As often in his fiction, Dickens suggests his positives through a negative—Scrooge (finely named for his function), whose automatic response to Christmas jollity and benevolence is "Bah! Humbug!" In the opening "stave" he is seen rejecting the seasonal claims of family and of charitable giving and being penny-pinchingly mean to his clerk Bob Cratchit; in the final stave these denials are all rectified by the overnight-reformed Scrooge, who thenceforward "became as good a friend, as good a master, and as good a man, as the good old city knew." His conversion is mythical and magical, not a psychological process (Dickens called his method here "a whimsical kind of masque which the good humour of the season justified"). By supernatural means Scrooge revisits his past and sees what he has lost by sacrificing love to money lust, and he glimpses the bleak future that he and those dependent on him risk unless he mends his ways. In the "Christmas Present" episodes Dickens celebrates Christmas positively, with animated descriptions of the streets and shops on Christmas Eve, a superbly inclusive presentation of the Cratchit family's Christmas dinner (it has every appropriate anticipation, worry, triumph, congratulation, and sentiment, with due attention to the children for whom Christmas is so special an event), and an account of the fun and jollity in Scrooge's nephew's household. There is a sharp final reminder, too, of those excluded from the feast, symbolized by the two allegorical children Ignorance and Want, "wretched, abject, frightful, hideous, miserable." A typically Dickensian note of pathos is introduced by the crippled Tiny Tim, and the story appropriately ends with Scrooge's becoming "a second father" to him, "who did NOT die" (as he had done in Scrooge's vision of the future: Dickens thus eats his cake—the pathos of the Cratchits' grief over their bereavement—but has it complete when Tim survives.)

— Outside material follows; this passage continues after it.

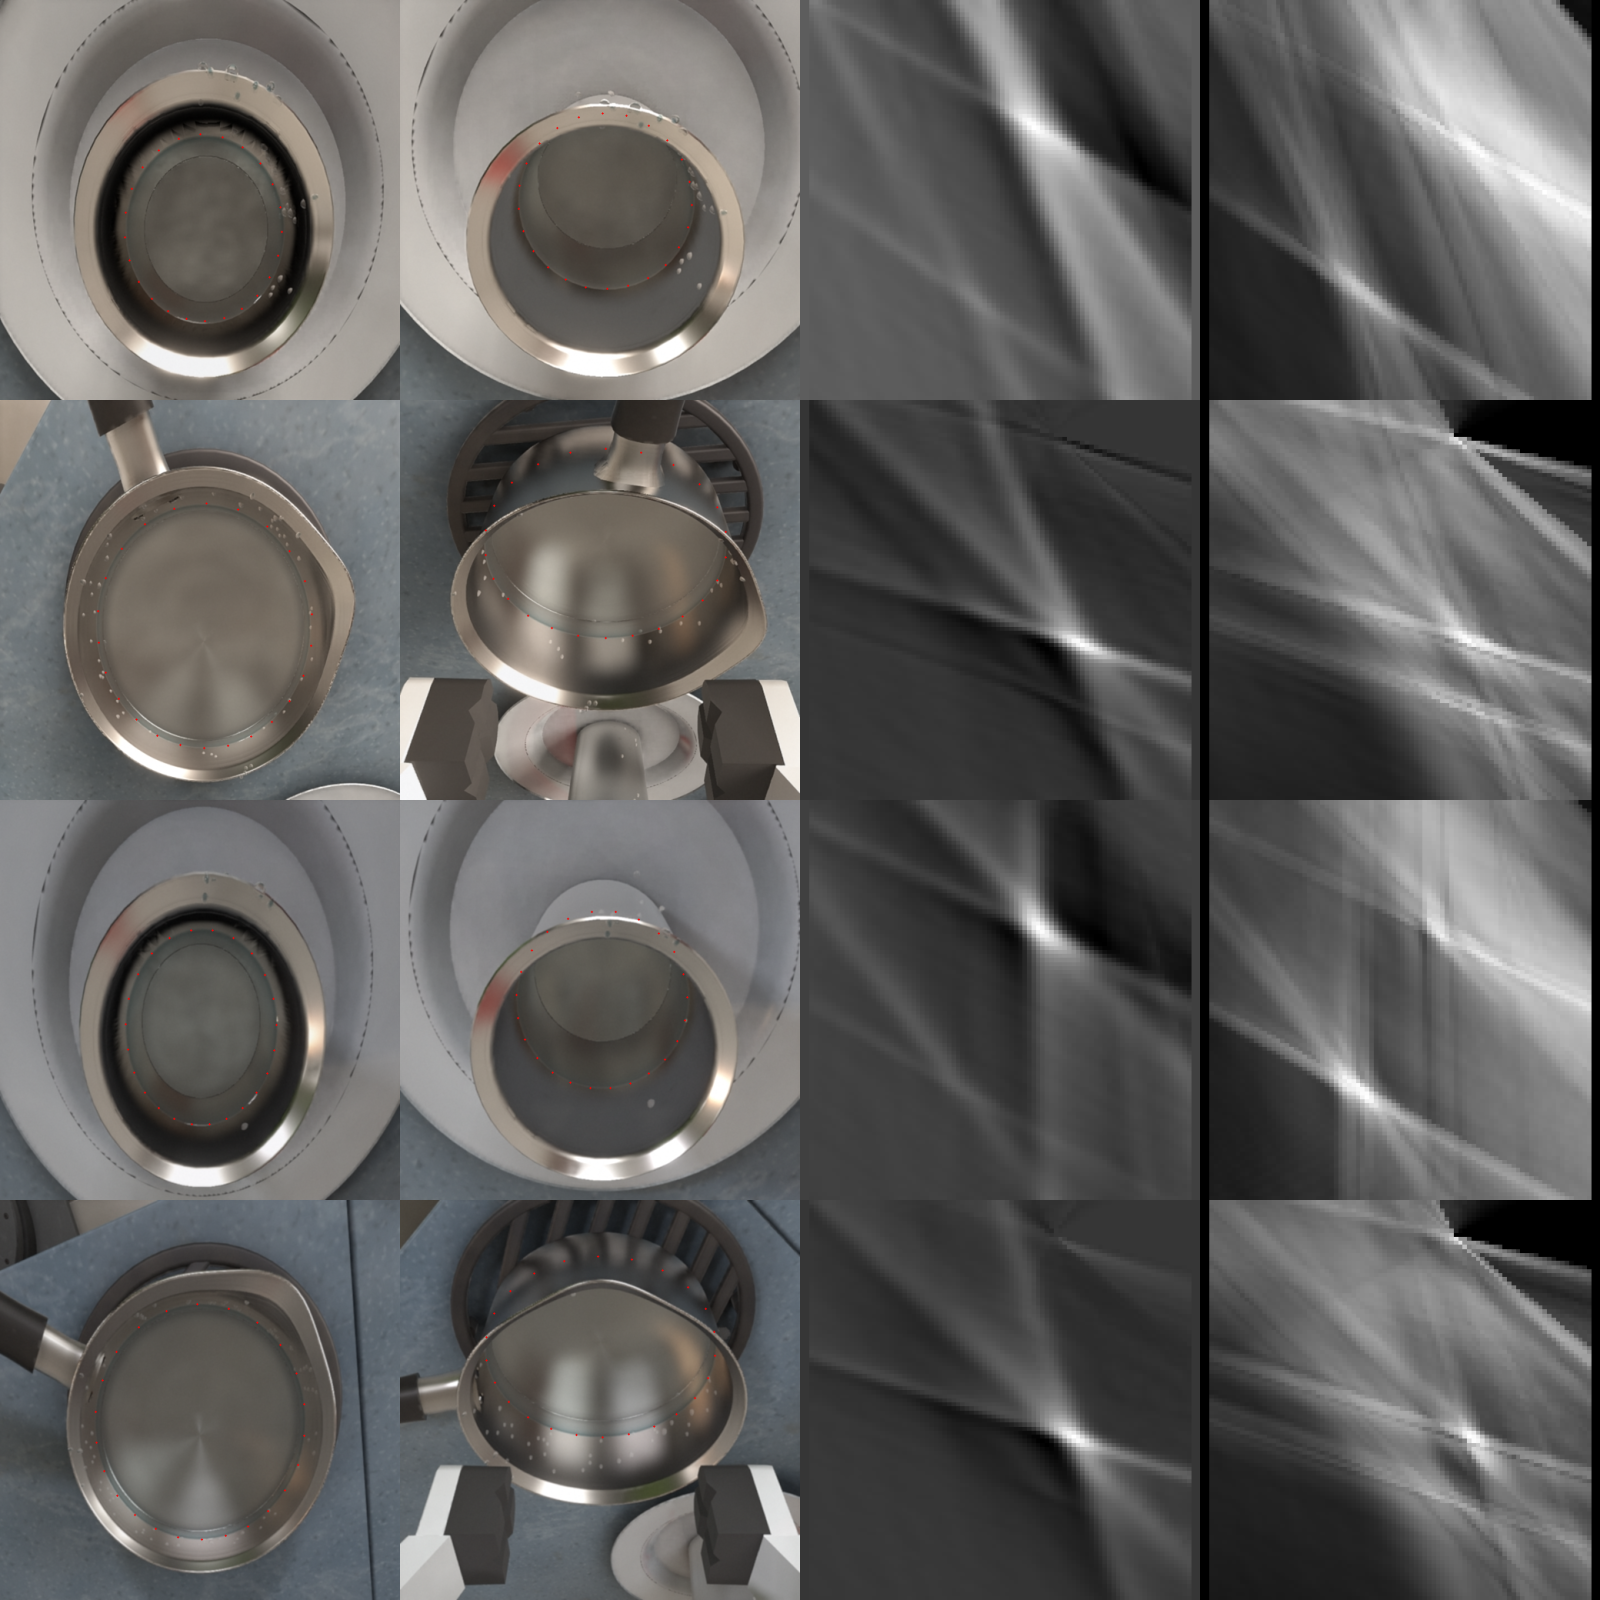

"He went to church," we hear of the reformed Scrooge on Christmas Day, but that is almost the only reference to religion. It is a secular winter solstice festival that Dickens celebrates. The weather is appropriately "cold, bleak, biting … foggy withal" on Christmas Eve, though there is no fog on Scrooge's joyful Christmas morning, but rather "clear, bright, jovial, stirring cold; cold, piping for the blood to dance to," cold that offsets by contrast the physical and emotional warmth of the festive hearth and home. The stress is on benevolence, generous sentiment, family togetherness, and simple enjoyment by young and old and rich and poor—"a kind, forgiving, charitable, pleasant time," as Scrooge's nephew says on Dickens's behalf, "the only time … when men and women seem by common consent to open their shut-up hearts freely, and to think of people below them as if they really were fellow travellers to the grave, and not another race of creatures bound on other journeys." Scrooge's early unseasonable misanthropy does not threaten the ambient benevolence and high spirits. He is a thoroughly enjoyable miserly mugwump. As G. K. Chesterton remarked, "There is a heartiness in his inhospitable sentiments that is akin to humour and therefore to humanity; he is only a crusty old bachelor, and had (I strongly suspect) given away turkeys secretly all his life."

Dickens's annual Christmas items continued, almost uninterrupted, for 20 years and became a national institution, and he returned to the subject in his novels too, but he never again achieved such a perfect and (save in its religious dimension) comprehensive evocation of the Christmas spirit. Nor has any British writer before or since rivaled him in creating so potent a myth of this annual festival, experienced by many but surprisingly underrepresented in our literature. Henceforth, wrote a reviewer on 23 December 1843, anyone who wants to "understand what the real enjoyment of Christmas is … will have to read" this story—a pardonable exaggeration and an extraordinary prophetic accolade for a book then four days old.